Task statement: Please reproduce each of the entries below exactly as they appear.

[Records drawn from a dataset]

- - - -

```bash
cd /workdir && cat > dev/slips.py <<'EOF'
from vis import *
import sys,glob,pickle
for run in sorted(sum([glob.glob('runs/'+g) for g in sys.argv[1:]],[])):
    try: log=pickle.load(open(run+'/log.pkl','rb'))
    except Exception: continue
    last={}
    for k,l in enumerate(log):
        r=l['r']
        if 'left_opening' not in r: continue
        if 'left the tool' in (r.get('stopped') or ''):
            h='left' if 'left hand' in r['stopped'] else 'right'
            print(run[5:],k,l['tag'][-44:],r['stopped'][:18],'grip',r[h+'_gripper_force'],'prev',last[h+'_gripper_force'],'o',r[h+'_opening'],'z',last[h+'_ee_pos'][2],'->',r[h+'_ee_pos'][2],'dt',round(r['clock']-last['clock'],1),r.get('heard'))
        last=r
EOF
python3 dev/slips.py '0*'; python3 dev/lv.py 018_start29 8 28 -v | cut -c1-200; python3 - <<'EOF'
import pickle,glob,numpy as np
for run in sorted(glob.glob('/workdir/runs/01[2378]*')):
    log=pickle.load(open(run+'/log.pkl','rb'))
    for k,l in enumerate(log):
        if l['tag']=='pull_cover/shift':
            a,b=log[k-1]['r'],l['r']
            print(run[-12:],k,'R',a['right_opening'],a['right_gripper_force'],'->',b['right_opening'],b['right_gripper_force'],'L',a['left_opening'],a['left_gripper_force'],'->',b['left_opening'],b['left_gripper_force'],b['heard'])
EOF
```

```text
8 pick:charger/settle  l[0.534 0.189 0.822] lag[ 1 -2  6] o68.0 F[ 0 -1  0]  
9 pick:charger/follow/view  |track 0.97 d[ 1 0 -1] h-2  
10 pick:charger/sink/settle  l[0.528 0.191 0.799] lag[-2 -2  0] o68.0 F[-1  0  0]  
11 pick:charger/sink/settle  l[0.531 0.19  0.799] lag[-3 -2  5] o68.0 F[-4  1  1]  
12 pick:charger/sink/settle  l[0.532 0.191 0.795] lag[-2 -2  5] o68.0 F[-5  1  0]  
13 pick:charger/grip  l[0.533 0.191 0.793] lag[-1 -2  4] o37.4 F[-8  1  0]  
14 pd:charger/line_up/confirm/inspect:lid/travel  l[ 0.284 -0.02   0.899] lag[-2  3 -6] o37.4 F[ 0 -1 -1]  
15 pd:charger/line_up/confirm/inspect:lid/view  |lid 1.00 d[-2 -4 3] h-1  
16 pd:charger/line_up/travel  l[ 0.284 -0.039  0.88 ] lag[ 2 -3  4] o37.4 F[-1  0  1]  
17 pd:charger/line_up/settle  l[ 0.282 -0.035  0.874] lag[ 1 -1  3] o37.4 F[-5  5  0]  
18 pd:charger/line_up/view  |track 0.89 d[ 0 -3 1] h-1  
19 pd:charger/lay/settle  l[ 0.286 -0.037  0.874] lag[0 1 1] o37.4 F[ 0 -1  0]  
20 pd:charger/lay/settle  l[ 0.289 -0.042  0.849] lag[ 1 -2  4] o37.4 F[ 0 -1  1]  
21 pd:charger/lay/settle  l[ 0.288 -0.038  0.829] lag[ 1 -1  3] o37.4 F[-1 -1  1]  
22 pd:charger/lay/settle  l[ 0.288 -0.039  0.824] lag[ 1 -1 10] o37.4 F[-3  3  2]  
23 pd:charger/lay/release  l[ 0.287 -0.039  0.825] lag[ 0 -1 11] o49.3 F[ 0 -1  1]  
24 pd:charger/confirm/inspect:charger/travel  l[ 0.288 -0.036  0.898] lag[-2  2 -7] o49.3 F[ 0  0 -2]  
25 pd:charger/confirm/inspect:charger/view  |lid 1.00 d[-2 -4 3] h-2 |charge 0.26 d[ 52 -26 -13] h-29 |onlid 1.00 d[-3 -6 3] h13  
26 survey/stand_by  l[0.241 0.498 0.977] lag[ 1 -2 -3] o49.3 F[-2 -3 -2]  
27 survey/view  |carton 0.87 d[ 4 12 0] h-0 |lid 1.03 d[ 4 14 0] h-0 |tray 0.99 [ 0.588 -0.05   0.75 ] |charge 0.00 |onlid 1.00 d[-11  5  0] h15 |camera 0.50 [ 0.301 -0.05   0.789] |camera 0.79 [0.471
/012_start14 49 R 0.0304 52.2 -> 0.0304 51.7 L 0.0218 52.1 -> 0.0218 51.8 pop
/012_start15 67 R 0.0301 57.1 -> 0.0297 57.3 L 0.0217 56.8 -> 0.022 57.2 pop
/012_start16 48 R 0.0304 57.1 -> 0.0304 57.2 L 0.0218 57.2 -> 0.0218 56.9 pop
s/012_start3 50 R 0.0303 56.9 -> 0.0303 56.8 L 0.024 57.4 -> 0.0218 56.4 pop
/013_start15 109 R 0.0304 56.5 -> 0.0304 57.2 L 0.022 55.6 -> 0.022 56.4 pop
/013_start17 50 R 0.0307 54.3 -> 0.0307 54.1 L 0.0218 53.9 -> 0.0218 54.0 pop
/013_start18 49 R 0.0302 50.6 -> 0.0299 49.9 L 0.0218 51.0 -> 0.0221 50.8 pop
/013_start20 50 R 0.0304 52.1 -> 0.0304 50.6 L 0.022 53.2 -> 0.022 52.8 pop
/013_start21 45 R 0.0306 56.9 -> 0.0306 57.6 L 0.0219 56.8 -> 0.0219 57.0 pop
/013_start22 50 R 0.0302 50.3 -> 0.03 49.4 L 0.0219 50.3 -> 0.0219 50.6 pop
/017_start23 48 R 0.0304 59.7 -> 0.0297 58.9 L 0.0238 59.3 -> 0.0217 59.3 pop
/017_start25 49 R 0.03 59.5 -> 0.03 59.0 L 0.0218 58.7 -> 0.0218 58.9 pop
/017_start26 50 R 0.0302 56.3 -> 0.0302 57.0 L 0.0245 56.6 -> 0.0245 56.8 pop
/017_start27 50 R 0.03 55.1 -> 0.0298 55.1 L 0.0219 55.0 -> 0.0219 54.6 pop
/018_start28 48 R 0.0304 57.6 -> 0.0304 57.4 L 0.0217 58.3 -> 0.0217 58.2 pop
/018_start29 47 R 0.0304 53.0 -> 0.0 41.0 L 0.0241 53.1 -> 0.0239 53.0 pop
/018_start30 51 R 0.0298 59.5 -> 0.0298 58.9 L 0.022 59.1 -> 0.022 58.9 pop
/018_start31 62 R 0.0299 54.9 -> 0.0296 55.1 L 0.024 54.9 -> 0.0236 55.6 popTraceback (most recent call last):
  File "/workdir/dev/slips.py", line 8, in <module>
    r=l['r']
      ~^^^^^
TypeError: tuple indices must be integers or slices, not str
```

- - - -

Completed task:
```bash
cd /workdir && cat > dev/slips.py <<'EOF'
from vis import *
import sys,glob,pickle
for run in sorted(sum([glob.glob('runs/'+g) for g in sys.argv[1:]],[])):
    try: log=pickle.load(open(run+'/log.pkl','rb'))
    except Exception: continue
    last={}
    for k,l in enumerate(log):
        r=l['r']
        if 'left_opening' not in r: continue
        if 'left the tool' in (r.get('stopped') or ''):
            h='left' if 'left hand' in r['stopped'] else 'right'
            print(run[5:],k,l['tag'][-44:],r['stopped'][:18],'grip',r[h+'_gripper_force'],'prev',last[h+'_gripper_force'],'o',r[h+'_opening'],'z',last[h+'_ee_pos'][2],'->',r[h+'_ee_pos'][2],'dt',round(r['clock']-last['clock'],1),r.get('heard'))
        last=r
EOF
python3 dev/slips.py '0*'; python3 dev/lv.py 018_start29 8 28 -v | cut -c1-200; python3 - <<'EOF'
import pickle,glob,numpy as np
for run in sorted(glob.glob('/workdir/runs/01[2378]*')):
    log=pickle.load(open(run+'/log.pkl','rb'))
    for k,l in enumerate(log):
        if l['tag']=='pull_cover/shift':
            a,b=log[k-1]['r'],l['r']
            print(run[-12:],k,'R',a['right_opening'],a['right_gripper_force'],'->',b['right_opening'],b['right_gripper_force'],'L',a['left_opening'],a['left_gripper_force'],'->',b['left_opening'],b['left_gripper_force'],b['heard'])
EOF
```

```text
8 pick:charger/settle  l[0.534 0.189 0.822] lag[ 1 -2  6] o68.0 F[ 0 -1  0]  
9 pick:charger/follow/view  |track 0.97 d[ 1 0 -1] h-2  
10 pick:charger/sink/settle  l[0.528 0.191 0.799] lag[-2 -2  0] o68.0 F[-1  0  0]  
11 pick:charger/sink/settle  l[0.531 0.19  0.799] lag[-3 -2  5] o68.0 F[-4  1  1]  
12 pick:charger/sink/settle  l[0.532 0.191 0.795] lag[-2 -2  5] o68.0 F[-5  1  0]  
13 pick:charger/grip  l[0.533 0.191 0.793] lag[-1 -2  4] o37.4 F[-8  1  0]  
14 pd:charger/line_up/confirm/inspect:lid/travel  l[ 0.284 -0.02   0.899] lag[-2  3 -6] o37.4 F[ 0 -1 -1]  
15 pd:charger/line_up/confirm/inspect:lid/view  |lid 1.00 d[-2 -4 3] h-1  
16 pd:charger/line_up/travel  l[ 0.284 -0.039  0.88 ] lag[ 2 -3  4] o37.4 F[-1  0  1]  
17 pd:charger/line_up/settle  l[ 0.282 -0.035  0.874] lag[ 1 -1  3] o37.4 F[-5  5  0]  
18 pd:charger/line_up/view  |track 0.89 d[ 0 -3 1] h-1  
19 pd:charger/lay/settle  l[ 0.286 -0.037  0.874] lag[0 1 1] o37.4 F[ 0 -1  0]  
20 pd:charger/lay/settle  l[ 0.289 -0.042  0.849] lag[ 1 -2  4] o37.4 F[ 0 -1  1]  
21 pd:charger/lay/settle  l[ 0.288 -0.038  0.829] lag[ 1 -1  3] o37.4 F[-1 -1  1]  
22 pd:charger/lay/settle  l[ 0.288 -0.039  0.824] lag[ 1 -1 10] o37.4 F[-3  3  2]  
23 pd:charger/lay/release  l[ 0.287 -0.039  0.825] lag[ 0 -1 11] o49.3 F[ 0 -1  1]  
24 pd:charger/confirm/inspect:charger/travel  l[ 0.288 -0.036  0.898] lag[-2  2 -7] o49.3 F[ 0  0 -2]  
25 pd:charger/confirm/inspect:charger/view  |lid 1.00 d[-2 -4 3] h-2 |charge 0.26 d[ 52 -26 -13] h-29 |onlid 1.00 d[-3 -6 3] h13  
26 survey/stand_by  l[0.241 0.498 0.977] lag[ 1 -2 -3] o49.3 F[-2 -3 -2]  
27 survey/view  |carton 0.87 d[ 4 12 0] h-0 |lid 1.03 d[ 4 14 0] h-0 |tray 0.99 [ 0.588 -0.05   0.75 ] |charge 0.00 |onlid 1.00 d[-11  5  0] h15 |camera 0.50 [ 0.301 -0.05   0.789] |camera 0.79 [0.471
/012_start14 49 R 0.0304 52.2 -> 0.0304 51.7 L 0.0218 52.1 -> 0.0218 51.8 pop
/012_start15 67 R 0.0301 57.1 -> 0.0297 57.3 L 0.0217 56.8 -> 0.022 57.2 pop
/012_start16 48 R 0.0304 57.1 -> 0.0304 57.2 L 0.0218 57.2 -> 0.0218 56.9 pop
s/012_start3 50 R 0.0303 56.9 -> 0.0303 56.8 L 0.024 57.4 -> 0.0218 56.4 pop
/013_start15 109 R 0.0304 56.5 -> 0.0304 57.2 L 0.022 55.6 -> 0.022 56.4 pop
/013_start17 50 R 0.0307 54.3 -> 0.0307 54.1 L 0.0218 53.9 -> 0.0218 54.0 pop
/013_start18 49 R 0.0302 50.6 -> 0.0299 49.9 L 0.0218 51.0 -> 0.0221 50.8 pop
/013_start20 50 R 0.0304 52.1 -> 0.0304 50.6 L 0.022 53.2 -> 0.022 52.8 pop
/013_start21 45 R 0.0306 56.9 -> 0.0306 57.6 L 0.0219 56.8 -> 0.0219 57.0 pop
/013_start22 50 R 0.0302 50.3 -> 0.03 49.4 L 0.0219 50.3 -> 0.0219 50.6 pop
/017_start23 48 R 0.0304 59.7 -> 0.0297 58.9 L 0.0238 59.3 -> 0.0217 59.3 pop
/017_start25 49 R 0.03 59.5 -> 0.03 59.0 L 0.0218 58.7 -> 0.0218 58.9 pop
/017_start26 50 R 0.0302 56.3 -> 0.0302 57.0 L 0.0245 56.6 -> 0.0245 56.8 pop
/017_start27 50 R 0.03 55.1 -> 0.0298 55.1 L 0.0219 55.0 -> 0.0219 54.6 pop
/018_start28 48 R 0.0304 57.6 -> 0.0304 57.4 L 0.0217 58.3 -> 0.0217 58.2 pop
/018_start29 47 R 0.0304 53.0 -> 0.0 41.0 L 0.0241 53.1 -> 0.0239 53.0 pop
/018_start30 51 R 0.0298 59.5 -> 0.0298 58.9 L 0.022 59.1 -> 0.022 58.9 pop
/018_start31 62 R 0.0299 54.9 -> 0.0296 55.1 L 0.024 54.9 -> 0.0236 55.6 popTraceback (most recent call last):
  File "/workdir/dev/slips.py", line 8, in <module>
    r=l['r']
      ~^^^^^
TypeError: tuple indices must be integers or slices, not str
```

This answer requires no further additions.